Diffusionskoeffizient und Wassergehalt globulärer Proteinmoleküle

Abstract

Crystalline protein molecules normally contain water, and complete removal of the water usually leads to denaturation. Svedberg''s ultrafiltration method gives the mol. wt. of the protein fraction of the molecule, but no information concerning its water content. When a substance of low mol. wt., such as a sugar or a salt, is dissolved in a protein soln., the part of the water bound to the protein cannot act as a solvent, and is designated NSS (non-soluble space). The NSS for dissolved proteins may be detd. by measuring the lowering of the vapor pressure of the soln. by the dissolved low mol. wt. substance, or by determining the partition of the dissolved substance between the protein soln. and water separated by a dialyzing membrane. The NSS for protein crystals may be calculated by crystallizing the protein from a soln. containing (NH4)2SO4, and determining the water and (NH4)2SO4 contents of the filtrate and the filtered residue. The protein crystals may also be rapidly dried over concentrated H2SO4 without denaturation and the amt. of water then taken up by the crystals to give a relative vapor pressure of 0.83 detd.
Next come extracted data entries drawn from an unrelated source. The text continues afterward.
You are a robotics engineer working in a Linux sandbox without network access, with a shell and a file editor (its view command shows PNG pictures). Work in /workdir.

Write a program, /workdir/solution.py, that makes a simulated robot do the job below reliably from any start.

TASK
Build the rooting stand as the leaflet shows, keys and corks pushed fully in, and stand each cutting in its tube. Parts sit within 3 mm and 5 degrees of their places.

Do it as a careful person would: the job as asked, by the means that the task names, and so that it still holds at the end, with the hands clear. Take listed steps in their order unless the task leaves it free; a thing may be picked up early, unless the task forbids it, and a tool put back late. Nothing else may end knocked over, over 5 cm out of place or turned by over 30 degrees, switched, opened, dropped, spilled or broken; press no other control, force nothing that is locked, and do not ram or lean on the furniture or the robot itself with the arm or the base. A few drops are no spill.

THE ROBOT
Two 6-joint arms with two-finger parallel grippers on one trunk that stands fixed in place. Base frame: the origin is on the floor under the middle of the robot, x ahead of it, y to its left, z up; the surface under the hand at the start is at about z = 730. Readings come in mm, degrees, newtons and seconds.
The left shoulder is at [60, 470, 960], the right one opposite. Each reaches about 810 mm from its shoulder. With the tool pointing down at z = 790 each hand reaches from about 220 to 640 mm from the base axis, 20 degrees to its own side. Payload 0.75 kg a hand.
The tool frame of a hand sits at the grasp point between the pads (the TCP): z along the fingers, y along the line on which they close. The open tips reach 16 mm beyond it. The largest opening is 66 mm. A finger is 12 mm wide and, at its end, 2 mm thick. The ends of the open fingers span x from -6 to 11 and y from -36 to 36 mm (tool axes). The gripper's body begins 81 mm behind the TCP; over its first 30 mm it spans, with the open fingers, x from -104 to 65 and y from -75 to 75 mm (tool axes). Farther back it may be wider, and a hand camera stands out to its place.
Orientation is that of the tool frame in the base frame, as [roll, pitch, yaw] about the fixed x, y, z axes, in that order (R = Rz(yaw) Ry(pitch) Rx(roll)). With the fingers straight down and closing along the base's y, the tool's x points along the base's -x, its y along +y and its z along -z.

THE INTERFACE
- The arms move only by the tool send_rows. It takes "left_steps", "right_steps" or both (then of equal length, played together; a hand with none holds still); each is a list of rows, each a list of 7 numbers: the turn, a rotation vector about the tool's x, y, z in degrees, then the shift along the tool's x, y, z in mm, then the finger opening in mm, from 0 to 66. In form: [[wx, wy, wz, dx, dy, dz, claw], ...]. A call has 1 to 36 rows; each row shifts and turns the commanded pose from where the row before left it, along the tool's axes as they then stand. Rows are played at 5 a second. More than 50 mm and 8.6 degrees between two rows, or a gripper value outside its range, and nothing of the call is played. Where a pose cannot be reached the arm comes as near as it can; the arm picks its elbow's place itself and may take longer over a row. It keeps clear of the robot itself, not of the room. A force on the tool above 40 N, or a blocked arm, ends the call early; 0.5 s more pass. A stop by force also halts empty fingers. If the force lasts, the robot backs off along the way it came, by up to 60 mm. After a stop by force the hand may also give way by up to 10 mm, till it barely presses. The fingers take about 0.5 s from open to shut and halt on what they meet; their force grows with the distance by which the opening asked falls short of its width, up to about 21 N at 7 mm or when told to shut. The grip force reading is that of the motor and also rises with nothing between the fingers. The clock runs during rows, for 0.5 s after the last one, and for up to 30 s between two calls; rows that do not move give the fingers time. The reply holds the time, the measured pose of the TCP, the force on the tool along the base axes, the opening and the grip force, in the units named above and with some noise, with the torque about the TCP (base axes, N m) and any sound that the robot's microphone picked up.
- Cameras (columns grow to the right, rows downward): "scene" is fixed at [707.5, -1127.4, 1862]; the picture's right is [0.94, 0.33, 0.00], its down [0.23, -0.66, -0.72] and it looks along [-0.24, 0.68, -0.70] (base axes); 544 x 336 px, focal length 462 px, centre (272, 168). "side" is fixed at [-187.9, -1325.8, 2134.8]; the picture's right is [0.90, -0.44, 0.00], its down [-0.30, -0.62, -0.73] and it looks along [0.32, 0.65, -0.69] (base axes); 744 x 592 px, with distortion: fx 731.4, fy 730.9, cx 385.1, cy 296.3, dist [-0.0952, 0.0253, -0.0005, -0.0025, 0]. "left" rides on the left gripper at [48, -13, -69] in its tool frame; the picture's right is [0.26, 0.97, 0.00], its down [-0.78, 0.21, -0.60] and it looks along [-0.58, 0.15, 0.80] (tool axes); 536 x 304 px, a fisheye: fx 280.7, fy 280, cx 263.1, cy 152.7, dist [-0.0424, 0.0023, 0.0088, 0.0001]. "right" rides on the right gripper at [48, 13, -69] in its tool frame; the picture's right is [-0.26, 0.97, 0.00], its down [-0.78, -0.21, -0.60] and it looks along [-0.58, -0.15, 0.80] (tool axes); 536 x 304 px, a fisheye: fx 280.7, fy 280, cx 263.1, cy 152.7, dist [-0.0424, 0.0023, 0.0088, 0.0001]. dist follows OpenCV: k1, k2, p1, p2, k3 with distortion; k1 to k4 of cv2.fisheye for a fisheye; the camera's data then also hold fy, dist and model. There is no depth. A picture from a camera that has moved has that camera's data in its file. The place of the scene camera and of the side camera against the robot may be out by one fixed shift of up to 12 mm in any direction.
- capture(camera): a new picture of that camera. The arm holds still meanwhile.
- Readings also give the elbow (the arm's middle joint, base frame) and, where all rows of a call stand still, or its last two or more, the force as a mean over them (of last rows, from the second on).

The water content is also detd. by comparing the thickness of the crystals with the thickness of the dried protein substance in the dissolved condition. According to the Wrinch model, the protein molecule consists of a network of amino acids spread over the surface of a polyhedron, the interior of which is filled with the bound water. Detn. of the water content of egg albumin, hemoglobin, CO-hemoglobin, serum albumin and globulin and myogen by the above methods, shows that the amt. of bound water found is in the order of that postulated by the Wrinch model. The amt. of water found is 0.17-1.8 g. bound water/g. dry protein. The bound water is not to be confused with the hydration shell which surrounds a molecule. The hydration shell is more dependent upon pH than is the bound water. The protein constituents seem to be packed more closely in the protein molecule when it is in the crystalline form than when it is in the dissolved condition. The very high mol. wt. globular proteins, such as the viruses, differ little from the low mol. wt. proteins in respect to their bound water content. The diffusion coefficients vary from 10.6 for the low mol. wt. proteins to 1.17 for the virus proteins, and fulfill the requirements of the Einstein equation.